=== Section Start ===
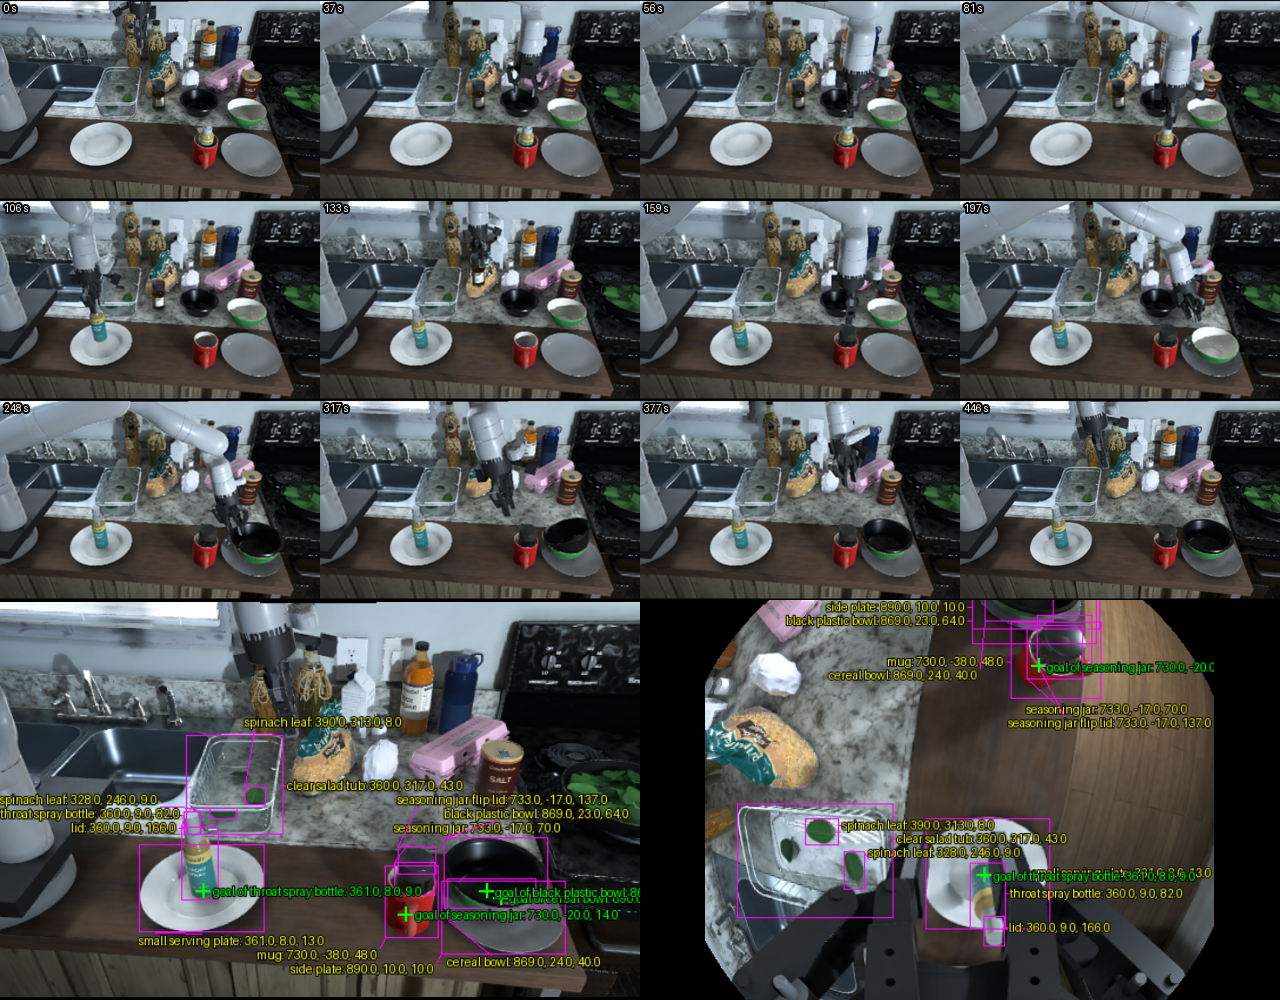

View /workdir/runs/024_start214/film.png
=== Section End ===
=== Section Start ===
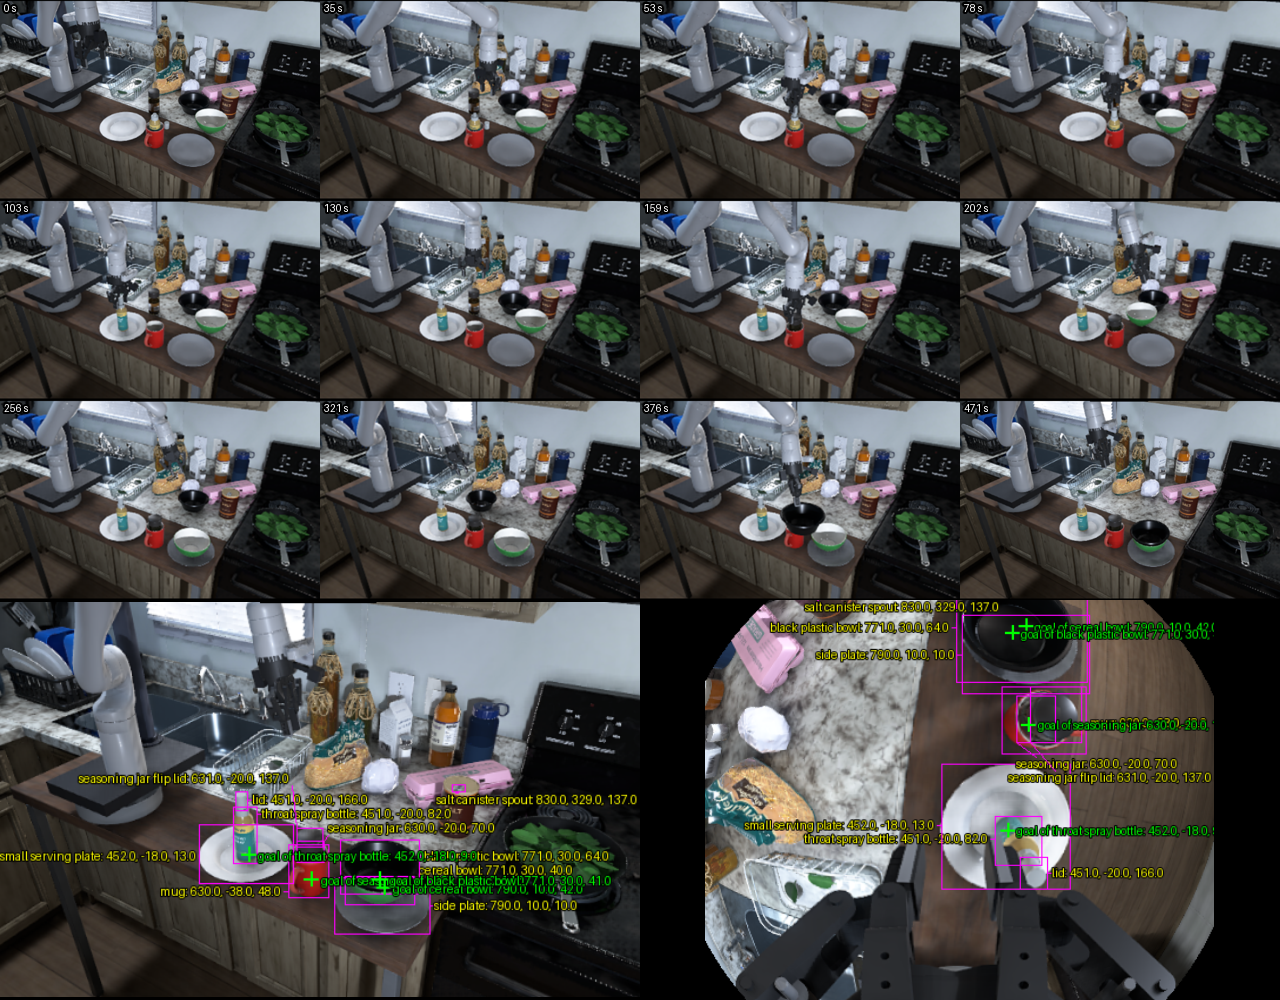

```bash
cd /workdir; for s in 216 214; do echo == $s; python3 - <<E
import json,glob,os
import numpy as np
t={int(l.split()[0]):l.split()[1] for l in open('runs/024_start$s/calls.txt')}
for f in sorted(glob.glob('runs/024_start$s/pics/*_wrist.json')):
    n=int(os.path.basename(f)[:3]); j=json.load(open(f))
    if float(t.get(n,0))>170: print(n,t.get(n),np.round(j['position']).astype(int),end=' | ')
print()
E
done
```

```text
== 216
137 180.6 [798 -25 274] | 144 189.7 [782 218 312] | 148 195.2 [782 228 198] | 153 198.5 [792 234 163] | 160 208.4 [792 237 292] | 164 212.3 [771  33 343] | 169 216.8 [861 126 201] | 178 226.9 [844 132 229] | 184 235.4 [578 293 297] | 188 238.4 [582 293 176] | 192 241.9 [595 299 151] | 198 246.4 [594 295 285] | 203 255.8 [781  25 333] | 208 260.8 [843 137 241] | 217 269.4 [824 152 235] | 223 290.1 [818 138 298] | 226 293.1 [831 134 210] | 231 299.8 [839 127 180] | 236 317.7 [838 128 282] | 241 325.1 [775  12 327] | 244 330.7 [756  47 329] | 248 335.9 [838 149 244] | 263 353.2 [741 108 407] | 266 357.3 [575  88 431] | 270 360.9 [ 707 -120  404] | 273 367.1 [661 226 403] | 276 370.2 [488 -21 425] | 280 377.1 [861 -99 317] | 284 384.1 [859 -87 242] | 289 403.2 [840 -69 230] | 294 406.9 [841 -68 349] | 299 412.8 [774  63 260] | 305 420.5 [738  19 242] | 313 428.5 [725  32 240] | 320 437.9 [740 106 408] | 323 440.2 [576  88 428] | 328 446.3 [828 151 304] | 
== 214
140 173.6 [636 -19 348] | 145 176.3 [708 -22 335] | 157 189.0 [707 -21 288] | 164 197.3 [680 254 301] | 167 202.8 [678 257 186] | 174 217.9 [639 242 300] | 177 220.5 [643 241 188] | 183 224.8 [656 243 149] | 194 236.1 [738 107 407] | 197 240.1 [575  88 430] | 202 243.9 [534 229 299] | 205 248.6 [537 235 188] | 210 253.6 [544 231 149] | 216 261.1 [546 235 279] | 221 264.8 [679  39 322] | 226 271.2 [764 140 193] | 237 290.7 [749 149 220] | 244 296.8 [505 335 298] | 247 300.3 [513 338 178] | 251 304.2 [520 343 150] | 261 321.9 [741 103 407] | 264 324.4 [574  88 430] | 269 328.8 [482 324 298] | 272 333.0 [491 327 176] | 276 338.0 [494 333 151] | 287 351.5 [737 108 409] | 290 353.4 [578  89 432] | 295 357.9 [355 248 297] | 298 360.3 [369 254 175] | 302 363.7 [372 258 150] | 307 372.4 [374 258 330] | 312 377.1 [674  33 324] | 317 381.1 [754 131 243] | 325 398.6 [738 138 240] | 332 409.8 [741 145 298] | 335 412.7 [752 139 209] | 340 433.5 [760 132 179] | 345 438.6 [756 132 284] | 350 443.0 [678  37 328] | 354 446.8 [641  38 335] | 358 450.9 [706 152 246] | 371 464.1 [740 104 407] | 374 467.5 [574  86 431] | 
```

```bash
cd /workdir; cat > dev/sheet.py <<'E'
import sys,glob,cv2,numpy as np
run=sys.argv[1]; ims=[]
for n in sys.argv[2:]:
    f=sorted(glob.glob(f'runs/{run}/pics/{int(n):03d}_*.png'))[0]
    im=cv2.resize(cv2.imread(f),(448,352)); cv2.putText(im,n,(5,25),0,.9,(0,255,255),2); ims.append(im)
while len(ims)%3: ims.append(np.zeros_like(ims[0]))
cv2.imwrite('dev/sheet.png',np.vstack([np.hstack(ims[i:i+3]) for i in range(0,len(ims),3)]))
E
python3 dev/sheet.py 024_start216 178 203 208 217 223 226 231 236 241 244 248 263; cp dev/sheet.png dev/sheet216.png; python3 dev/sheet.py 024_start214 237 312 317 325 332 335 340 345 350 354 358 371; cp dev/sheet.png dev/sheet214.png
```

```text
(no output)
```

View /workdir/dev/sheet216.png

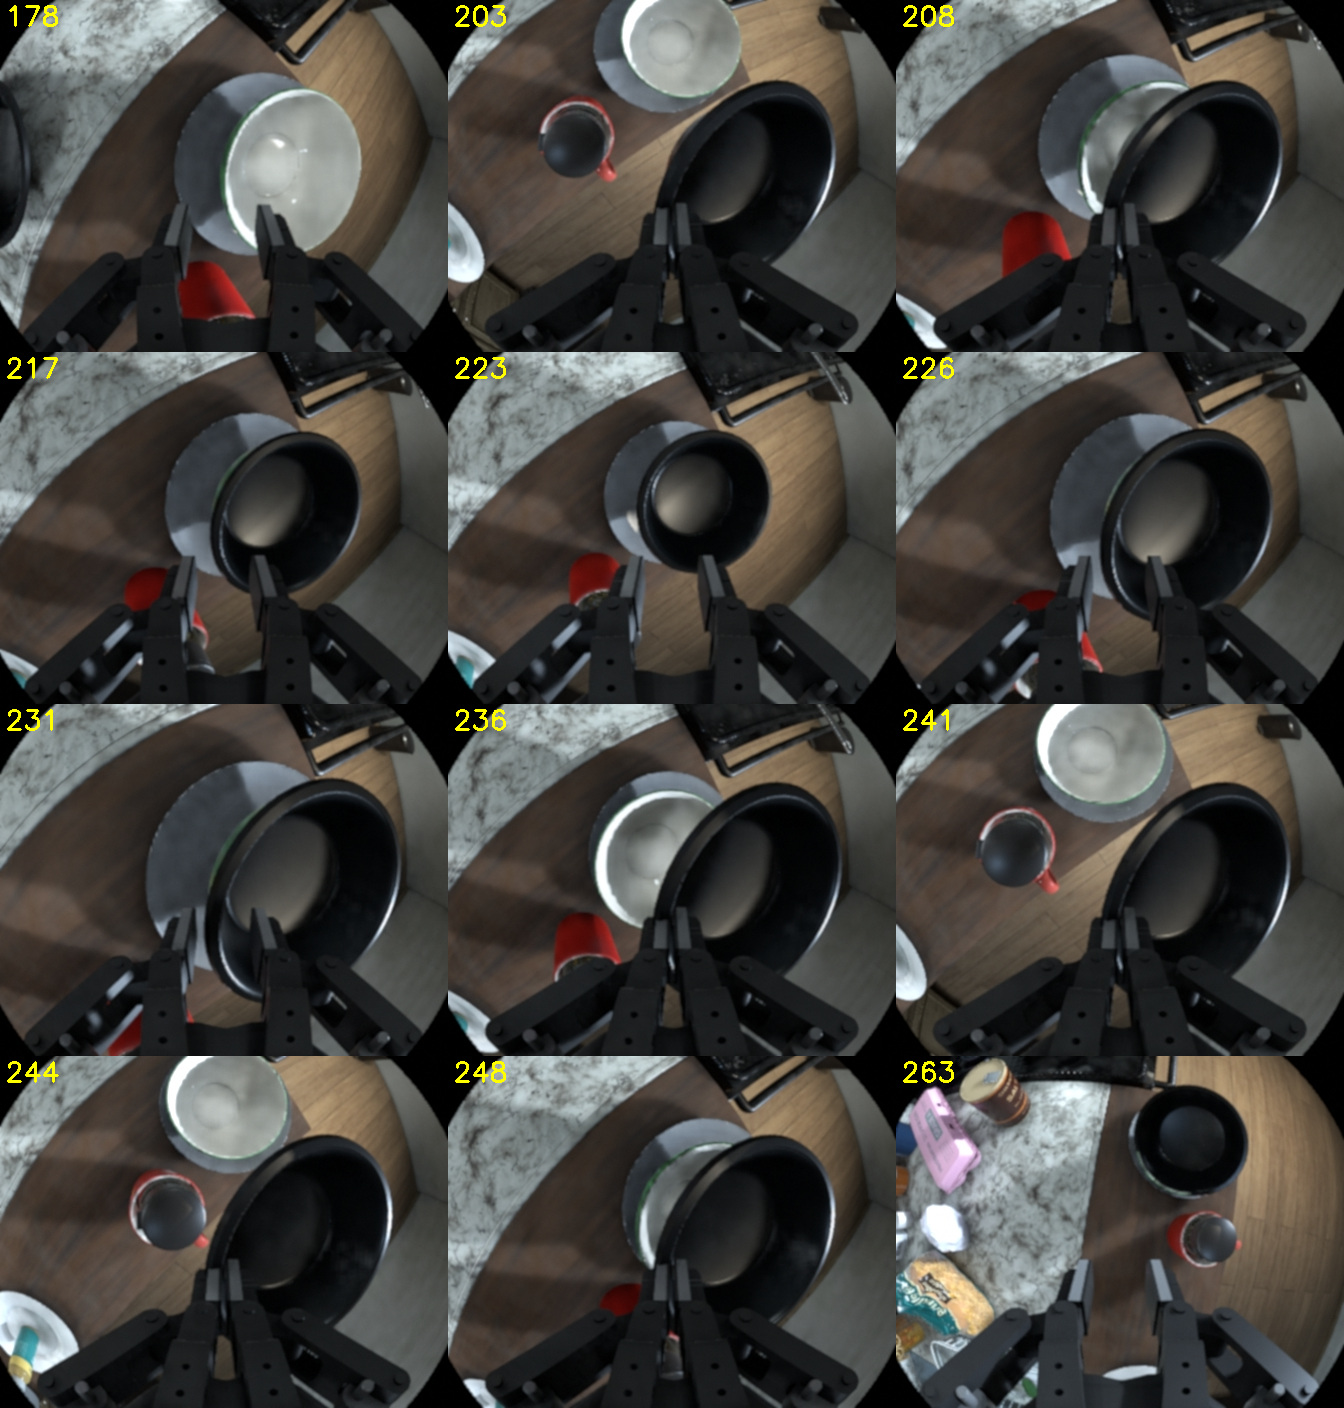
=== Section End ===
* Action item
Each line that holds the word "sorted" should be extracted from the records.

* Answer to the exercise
for f in sorted(glob.glob('runs/024_start$s/pics/*_wrist.json')):
    f=sorted(glob.glob(f'runs/{run}/pics/{int(n):03d}_*.png'))[0]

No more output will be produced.